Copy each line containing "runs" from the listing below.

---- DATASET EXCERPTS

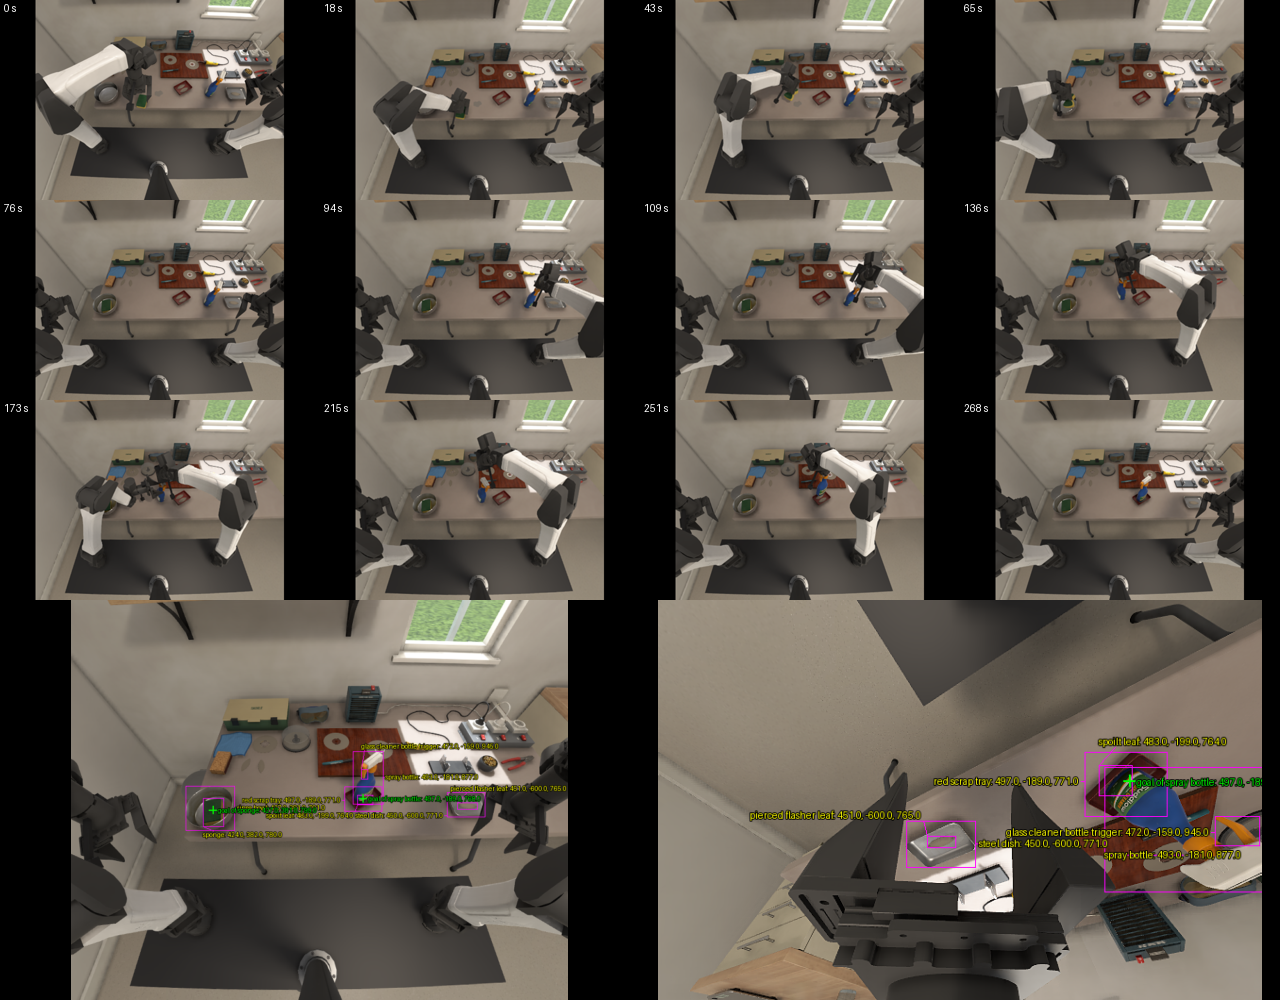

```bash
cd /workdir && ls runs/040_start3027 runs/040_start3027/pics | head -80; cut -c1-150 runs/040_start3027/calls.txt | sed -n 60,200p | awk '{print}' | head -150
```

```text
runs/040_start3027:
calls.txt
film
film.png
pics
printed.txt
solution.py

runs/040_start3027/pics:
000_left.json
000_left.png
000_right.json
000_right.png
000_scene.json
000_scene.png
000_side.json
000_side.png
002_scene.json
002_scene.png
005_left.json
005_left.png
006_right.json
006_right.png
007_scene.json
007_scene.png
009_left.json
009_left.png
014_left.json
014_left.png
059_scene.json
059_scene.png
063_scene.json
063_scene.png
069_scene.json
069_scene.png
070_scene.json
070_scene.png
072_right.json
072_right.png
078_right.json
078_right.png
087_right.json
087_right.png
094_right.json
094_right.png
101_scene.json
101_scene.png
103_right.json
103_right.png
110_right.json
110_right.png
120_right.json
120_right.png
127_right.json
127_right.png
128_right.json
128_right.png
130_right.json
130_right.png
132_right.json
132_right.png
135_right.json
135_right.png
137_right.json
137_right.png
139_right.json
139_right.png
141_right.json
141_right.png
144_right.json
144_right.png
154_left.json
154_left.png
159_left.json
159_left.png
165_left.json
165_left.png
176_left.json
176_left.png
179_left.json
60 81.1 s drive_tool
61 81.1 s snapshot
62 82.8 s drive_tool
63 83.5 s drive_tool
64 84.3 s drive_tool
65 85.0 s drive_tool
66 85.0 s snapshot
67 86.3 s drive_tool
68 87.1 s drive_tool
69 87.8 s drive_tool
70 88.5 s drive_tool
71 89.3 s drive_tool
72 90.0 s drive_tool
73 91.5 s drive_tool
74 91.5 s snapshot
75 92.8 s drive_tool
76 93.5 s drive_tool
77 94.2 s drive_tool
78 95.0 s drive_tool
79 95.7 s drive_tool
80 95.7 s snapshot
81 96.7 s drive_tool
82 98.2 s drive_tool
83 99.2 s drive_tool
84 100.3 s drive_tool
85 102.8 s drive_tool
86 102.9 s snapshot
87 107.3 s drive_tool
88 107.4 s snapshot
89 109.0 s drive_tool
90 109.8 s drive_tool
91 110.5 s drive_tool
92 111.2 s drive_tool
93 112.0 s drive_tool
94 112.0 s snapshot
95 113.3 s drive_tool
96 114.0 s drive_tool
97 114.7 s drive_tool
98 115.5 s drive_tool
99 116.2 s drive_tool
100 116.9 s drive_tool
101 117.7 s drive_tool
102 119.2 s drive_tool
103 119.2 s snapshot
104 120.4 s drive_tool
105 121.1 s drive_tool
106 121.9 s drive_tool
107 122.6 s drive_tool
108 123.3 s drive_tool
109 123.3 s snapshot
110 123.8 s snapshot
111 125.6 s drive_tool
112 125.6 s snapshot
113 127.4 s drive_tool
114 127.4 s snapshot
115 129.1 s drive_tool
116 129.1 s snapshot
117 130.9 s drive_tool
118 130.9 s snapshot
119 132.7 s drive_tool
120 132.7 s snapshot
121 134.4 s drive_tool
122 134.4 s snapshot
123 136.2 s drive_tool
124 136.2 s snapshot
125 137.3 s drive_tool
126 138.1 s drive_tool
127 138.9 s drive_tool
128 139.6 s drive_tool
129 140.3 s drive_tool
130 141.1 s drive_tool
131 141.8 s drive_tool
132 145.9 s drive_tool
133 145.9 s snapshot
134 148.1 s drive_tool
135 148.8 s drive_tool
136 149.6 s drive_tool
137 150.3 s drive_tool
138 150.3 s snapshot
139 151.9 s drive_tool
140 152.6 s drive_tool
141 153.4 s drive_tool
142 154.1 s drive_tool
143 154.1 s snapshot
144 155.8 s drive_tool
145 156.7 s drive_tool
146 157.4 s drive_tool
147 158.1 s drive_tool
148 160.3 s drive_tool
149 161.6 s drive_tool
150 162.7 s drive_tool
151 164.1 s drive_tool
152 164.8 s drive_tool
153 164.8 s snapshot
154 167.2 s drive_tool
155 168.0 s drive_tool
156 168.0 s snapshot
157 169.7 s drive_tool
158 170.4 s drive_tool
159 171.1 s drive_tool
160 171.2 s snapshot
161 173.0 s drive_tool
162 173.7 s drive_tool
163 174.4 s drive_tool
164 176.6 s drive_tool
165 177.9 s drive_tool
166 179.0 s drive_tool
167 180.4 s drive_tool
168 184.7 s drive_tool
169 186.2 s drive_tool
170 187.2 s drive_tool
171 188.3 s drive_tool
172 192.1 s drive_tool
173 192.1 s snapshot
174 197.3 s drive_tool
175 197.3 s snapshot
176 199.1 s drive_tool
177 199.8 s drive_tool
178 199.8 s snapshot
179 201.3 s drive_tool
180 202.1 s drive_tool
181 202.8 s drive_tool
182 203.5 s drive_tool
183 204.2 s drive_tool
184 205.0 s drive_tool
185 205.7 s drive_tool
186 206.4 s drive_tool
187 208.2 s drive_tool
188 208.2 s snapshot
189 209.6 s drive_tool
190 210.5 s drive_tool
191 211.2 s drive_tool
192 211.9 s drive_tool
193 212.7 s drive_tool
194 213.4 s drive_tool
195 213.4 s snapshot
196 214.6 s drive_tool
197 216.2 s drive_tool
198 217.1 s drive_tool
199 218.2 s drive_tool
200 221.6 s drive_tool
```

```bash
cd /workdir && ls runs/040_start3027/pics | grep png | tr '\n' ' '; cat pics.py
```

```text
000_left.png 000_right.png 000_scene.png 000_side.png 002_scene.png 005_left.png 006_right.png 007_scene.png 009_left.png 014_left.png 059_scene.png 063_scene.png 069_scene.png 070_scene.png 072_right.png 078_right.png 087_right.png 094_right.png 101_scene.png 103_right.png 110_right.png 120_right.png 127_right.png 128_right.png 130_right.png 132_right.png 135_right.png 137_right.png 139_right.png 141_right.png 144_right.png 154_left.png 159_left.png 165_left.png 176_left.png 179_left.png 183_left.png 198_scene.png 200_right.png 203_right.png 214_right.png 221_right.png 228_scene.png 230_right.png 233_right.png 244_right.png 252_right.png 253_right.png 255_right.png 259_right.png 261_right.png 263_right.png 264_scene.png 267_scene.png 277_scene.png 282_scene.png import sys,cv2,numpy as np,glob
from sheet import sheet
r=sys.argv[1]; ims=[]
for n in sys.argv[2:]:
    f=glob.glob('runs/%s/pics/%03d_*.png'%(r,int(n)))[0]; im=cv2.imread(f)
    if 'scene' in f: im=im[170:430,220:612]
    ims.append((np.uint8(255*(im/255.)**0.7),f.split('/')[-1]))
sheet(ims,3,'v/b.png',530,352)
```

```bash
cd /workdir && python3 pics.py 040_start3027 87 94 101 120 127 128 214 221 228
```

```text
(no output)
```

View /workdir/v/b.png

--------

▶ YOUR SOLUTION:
cd /workdir && ls runs/040_start3027 runs/040_start3027/pics | head -80; cut -c1-150 runs/040_start3027/calls.txt | sed -n 60,200p | awk '{print}' | head -150
runs/040_start3027:
runs/040_start3027/pics:
cd /workdir && ls runs/040_start3027/pics | grep png | tr '\n' ' '; cat pics.py
    f=glob.glob('runs/%s/pics/%03d_*.png'%(r,int(n)))[0]; im=cv2.imread(f)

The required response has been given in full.